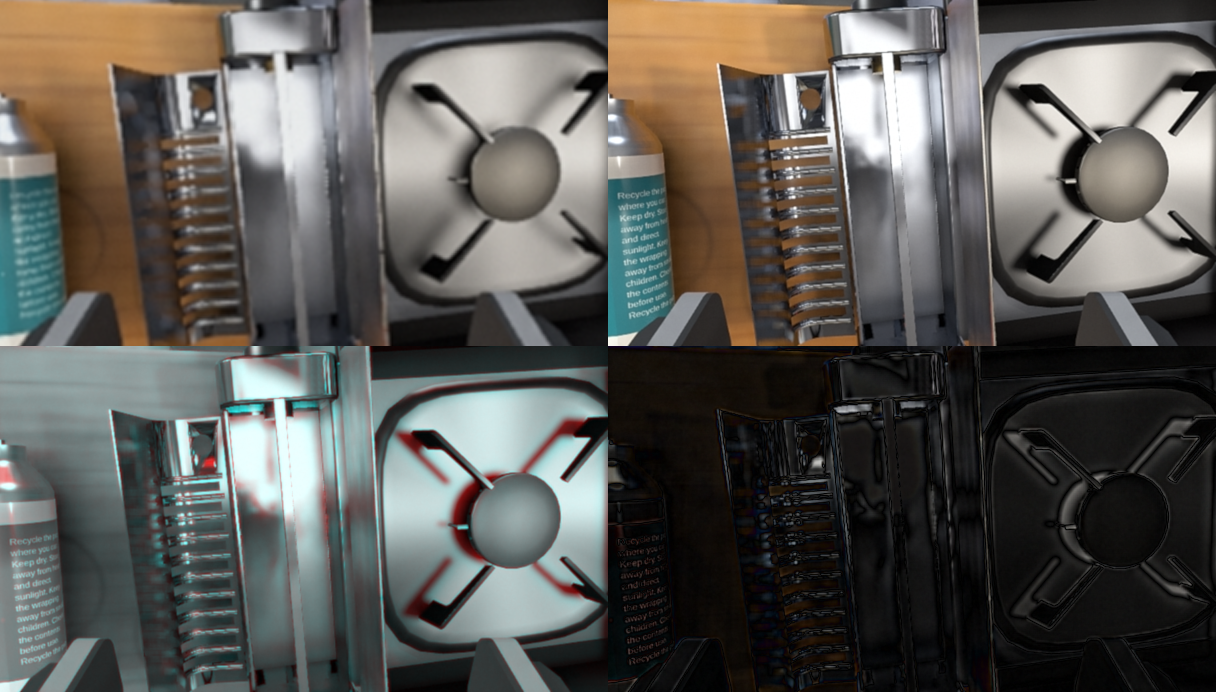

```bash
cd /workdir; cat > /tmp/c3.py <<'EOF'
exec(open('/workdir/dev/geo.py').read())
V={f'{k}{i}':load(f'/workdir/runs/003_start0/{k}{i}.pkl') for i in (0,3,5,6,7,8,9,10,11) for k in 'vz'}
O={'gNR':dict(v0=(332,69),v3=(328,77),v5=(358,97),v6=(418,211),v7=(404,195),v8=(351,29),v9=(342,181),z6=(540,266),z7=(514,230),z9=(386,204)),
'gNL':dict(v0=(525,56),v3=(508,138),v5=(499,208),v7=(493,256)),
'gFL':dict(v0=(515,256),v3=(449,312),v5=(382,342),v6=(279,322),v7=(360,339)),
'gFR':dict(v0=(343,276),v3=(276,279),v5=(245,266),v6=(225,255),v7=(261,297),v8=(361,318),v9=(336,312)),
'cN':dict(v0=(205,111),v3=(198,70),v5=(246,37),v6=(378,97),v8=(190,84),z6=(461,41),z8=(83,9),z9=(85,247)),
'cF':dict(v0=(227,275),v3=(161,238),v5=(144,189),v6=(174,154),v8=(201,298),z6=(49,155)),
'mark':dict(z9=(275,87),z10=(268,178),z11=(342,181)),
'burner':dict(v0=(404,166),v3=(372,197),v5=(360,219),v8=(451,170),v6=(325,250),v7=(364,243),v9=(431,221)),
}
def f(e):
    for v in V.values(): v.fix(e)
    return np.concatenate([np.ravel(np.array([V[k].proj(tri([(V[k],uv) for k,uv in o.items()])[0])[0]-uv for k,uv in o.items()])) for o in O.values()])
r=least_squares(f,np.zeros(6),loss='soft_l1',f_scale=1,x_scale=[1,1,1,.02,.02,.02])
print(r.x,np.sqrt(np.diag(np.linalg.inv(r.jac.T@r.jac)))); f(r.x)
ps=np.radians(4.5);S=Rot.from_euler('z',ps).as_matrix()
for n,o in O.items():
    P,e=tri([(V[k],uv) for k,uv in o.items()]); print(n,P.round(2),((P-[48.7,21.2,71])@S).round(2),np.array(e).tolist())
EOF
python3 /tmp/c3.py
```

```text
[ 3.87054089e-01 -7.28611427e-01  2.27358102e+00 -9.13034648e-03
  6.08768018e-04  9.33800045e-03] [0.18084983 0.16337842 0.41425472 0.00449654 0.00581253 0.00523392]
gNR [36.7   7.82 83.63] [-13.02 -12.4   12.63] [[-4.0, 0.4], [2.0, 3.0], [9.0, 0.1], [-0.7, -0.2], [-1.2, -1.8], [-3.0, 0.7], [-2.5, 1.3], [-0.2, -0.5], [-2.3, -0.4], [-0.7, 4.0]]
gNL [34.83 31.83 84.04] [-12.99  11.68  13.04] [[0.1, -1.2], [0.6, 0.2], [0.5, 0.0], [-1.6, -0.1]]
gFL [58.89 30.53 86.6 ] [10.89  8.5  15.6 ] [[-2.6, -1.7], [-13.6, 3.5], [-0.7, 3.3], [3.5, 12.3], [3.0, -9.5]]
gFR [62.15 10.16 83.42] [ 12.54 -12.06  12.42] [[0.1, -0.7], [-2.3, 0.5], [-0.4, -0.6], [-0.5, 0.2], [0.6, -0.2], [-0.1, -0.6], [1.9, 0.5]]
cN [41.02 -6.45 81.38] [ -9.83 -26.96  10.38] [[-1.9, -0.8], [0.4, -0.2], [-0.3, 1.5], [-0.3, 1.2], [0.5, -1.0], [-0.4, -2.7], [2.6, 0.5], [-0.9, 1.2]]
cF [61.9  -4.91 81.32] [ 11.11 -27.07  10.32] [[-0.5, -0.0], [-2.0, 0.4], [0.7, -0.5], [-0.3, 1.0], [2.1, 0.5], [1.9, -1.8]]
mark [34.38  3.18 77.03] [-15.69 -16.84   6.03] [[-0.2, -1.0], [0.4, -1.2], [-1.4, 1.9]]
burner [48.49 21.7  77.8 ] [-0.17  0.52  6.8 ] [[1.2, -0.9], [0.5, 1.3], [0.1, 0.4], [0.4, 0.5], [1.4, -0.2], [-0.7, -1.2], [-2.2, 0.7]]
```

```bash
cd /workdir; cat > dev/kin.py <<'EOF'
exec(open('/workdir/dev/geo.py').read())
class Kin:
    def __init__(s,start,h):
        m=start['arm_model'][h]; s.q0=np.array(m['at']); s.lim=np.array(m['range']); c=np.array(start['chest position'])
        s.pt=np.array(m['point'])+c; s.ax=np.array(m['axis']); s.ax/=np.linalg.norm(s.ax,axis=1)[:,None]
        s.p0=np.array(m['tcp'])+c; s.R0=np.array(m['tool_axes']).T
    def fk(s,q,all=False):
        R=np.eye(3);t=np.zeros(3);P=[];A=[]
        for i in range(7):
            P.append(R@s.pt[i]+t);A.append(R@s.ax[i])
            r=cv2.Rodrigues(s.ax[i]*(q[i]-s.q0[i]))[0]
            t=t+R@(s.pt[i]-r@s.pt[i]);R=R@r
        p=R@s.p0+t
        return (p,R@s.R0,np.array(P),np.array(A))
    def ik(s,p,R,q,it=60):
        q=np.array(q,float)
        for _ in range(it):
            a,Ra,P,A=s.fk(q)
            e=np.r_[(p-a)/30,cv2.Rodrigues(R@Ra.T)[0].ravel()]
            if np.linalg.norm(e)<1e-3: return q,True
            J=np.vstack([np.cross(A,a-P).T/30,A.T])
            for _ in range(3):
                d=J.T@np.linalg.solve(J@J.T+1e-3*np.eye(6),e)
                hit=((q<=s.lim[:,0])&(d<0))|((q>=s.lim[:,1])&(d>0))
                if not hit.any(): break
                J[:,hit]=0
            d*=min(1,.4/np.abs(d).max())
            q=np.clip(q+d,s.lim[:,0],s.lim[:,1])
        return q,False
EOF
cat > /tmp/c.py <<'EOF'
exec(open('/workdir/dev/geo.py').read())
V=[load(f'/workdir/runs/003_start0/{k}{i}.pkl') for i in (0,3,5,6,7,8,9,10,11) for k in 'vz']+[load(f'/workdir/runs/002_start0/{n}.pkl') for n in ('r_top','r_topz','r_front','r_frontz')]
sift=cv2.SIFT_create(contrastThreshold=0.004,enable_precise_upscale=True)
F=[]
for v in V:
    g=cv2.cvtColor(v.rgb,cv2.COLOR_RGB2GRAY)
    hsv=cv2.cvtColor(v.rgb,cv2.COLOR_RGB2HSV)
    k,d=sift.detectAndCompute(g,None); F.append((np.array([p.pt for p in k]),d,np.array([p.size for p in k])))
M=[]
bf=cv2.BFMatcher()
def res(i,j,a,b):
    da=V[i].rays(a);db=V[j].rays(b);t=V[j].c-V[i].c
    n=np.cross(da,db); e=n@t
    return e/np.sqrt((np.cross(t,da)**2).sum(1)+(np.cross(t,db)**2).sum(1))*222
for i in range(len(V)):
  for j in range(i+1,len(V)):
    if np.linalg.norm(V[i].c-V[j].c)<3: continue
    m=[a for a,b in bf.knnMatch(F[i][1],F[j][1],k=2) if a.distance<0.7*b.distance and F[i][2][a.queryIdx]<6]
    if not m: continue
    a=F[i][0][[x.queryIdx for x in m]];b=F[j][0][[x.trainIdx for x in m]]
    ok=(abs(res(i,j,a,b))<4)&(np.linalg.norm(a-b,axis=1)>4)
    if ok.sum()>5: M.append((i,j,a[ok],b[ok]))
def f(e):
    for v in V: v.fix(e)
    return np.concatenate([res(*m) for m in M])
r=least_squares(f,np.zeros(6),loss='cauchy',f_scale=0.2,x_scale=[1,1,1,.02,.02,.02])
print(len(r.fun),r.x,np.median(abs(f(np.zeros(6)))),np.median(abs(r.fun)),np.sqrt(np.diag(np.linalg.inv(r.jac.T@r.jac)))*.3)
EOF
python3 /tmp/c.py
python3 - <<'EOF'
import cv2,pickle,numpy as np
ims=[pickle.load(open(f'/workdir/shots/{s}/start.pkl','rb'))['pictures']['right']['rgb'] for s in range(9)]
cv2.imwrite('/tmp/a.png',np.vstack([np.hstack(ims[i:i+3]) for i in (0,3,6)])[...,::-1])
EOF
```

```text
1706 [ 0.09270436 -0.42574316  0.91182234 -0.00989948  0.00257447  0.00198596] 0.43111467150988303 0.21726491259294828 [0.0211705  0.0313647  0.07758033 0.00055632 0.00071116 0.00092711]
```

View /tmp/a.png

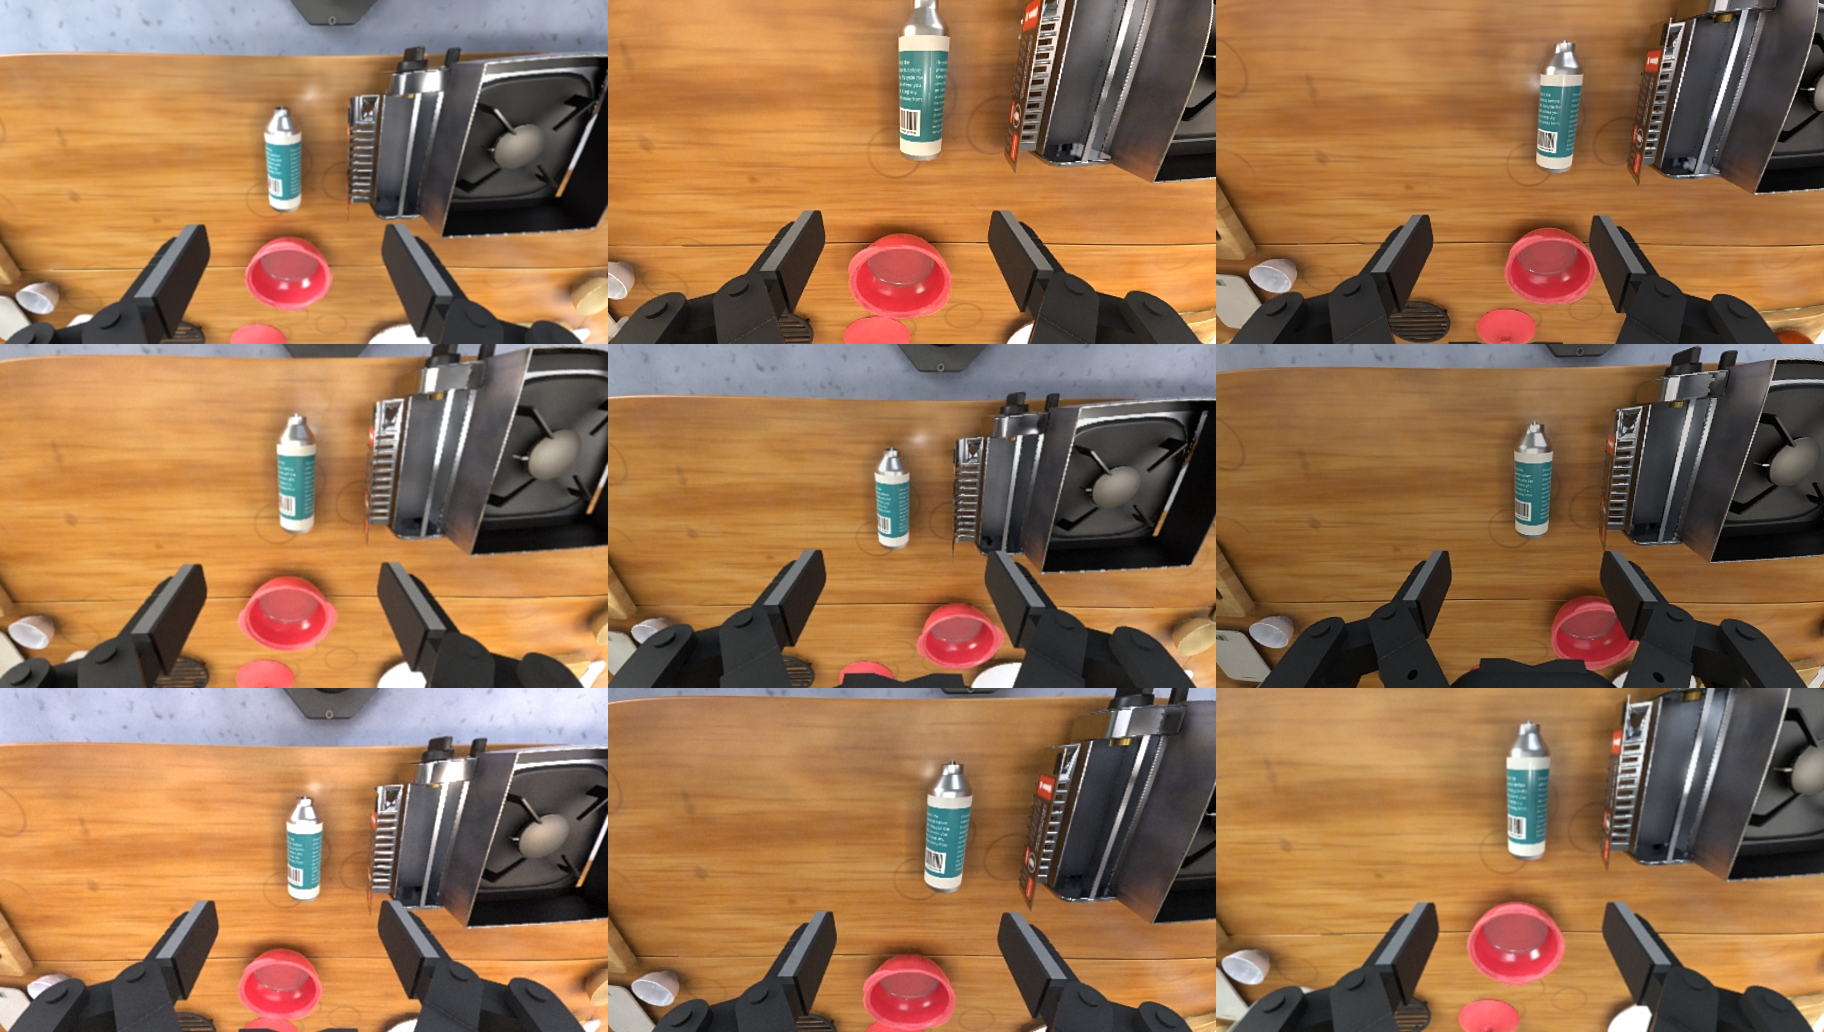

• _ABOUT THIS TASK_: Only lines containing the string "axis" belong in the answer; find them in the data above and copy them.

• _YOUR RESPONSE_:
        s.pt=np.array(m['point'])+c; s.ax=np.array(m['axis']); s.ax/=np.linalg.norm(s.ax,axis=1)[:,None]
    ok=(abs(res(i,j,a,b))<4)&(np.linalg.norm(a-b,axis=1)>4)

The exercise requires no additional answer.